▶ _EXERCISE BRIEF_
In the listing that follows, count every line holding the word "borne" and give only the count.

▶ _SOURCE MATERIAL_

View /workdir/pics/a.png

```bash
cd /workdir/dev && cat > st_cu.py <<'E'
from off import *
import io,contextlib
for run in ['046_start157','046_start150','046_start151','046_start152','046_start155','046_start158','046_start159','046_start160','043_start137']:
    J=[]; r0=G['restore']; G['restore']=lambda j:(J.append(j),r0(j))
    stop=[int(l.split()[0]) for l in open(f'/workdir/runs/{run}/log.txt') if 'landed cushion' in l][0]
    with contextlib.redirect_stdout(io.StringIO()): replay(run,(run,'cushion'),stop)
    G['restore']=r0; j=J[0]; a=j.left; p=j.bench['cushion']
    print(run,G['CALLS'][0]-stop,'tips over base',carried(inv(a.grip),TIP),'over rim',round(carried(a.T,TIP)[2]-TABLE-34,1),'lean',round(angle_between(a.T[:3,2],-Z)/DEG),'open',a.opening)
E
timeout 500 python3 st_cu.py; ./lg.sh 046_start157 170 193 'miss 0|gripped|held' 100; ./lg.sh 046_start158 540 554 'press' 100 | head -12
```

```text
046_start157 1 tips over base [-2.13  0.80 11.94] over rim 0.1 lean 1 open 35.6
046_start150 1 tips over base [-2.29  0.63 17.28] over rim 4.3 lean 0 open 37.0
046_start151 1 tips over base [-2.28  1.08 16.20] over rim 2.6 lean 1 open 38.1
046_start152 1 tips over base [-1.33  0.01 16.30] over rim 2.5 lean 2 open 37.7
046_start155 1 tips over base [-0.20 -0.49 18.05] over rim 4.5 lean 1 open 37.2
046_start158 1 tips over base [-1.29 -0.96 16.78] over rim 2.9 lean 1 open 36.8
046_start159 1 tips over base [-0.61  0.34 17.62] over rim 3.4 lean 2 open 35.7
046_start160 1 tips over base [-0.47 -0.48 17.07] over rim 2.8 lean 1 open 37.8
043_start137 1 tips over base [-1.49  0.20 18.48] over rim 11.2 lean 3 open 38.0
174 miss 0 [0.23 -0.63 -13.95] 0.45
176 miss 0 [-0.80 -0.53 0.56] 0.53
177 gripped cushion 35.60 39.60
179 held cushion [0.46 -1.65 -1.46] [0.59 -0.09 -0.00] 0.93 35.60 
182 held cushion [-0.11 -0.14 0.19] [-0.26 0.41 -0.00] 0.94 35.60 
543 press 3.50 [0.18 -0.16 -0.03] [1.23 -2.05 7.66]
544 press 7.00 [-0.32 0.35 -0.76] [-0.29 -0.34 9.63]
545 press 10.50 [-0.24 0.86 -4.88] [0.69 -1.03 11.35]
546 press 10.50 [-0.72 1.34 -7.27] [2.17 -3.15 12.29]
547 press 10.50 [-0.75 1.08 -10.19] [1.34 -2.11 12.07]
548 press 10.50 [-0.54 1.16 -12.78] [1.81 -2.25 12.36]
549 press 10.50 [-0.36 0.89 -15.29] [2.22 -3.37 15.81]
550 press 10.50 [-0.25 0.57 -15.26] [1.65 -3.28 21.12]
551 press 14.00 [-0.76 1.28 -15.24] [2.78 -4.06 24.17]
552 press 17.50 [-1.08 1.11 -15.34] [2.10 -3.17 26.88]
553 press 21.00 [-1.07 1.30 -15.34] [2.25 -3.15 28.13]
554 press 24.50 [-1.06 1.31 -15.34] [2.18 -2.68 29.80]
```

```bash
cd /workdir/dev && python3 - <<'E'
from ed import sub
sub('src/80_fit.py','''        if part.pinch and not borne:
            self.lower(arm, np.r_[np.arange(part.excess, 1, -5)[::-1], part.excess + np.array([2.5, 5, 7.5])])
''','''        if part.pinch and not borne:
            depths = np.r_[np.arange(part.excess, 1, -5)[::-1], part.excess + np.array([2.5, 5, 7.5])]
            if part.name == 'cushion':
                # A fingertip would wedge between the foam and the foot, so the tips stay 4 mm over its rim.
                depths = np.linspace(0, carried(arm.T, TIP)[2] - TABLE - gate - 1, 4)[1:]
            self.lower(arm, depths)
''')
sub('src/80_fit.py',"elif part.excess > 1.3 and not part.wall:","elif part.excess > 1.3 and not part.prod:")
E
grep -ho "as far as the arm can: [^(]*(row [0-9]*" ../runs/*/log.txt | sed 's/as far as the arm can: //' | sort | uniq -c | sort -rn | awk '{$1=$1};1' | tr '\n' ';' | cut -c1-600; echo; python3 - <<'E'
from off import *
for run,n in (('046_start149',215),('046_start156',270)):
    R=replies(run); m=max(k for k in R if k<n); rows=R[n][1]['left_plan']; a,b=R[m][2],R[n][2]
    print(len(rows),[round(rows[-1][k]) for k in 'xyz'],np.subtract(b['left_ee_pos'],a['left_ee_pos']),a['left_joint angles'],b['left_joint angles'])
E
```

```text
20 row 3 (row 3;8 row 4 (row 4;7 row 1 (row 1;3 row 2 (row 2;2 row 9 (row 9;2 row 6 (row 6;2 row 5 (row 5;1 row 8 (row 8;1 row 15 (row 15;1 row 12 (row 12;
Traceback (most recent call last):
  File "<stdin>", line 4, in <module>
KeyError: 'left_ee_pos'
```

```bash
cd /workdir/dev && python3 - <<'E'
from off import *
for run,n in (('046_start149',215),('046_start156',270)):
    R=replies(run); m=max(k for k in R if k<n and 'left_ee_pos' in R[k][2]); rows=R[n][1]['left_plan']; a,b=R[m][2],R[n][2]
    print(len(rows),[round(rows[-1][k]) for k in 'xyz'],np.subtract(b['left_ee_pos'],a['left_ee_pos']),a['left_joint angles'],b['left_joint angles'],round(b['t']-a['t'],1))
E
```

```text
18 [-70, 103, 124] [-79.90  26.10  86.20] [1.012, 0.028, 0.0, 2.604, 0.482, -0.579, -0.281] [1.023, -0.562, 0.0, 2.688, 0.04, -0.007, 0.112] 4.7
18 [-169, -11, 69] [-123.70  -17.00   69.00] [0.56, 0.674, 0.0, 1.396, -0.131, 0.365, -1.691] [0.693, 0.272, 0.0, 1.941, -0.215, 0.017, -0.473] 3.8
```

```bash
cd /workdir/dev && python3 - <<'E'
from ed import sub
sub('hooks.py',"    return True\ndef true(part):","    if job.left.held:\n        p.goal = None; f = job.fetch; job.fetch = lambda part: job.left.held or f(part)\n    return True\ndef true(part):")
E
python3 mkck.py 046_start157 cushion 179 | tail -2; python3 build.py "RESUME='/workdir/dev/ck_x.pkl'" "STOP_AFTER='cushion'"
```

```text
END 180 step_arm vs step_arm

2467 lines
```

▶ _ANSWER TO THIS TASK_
2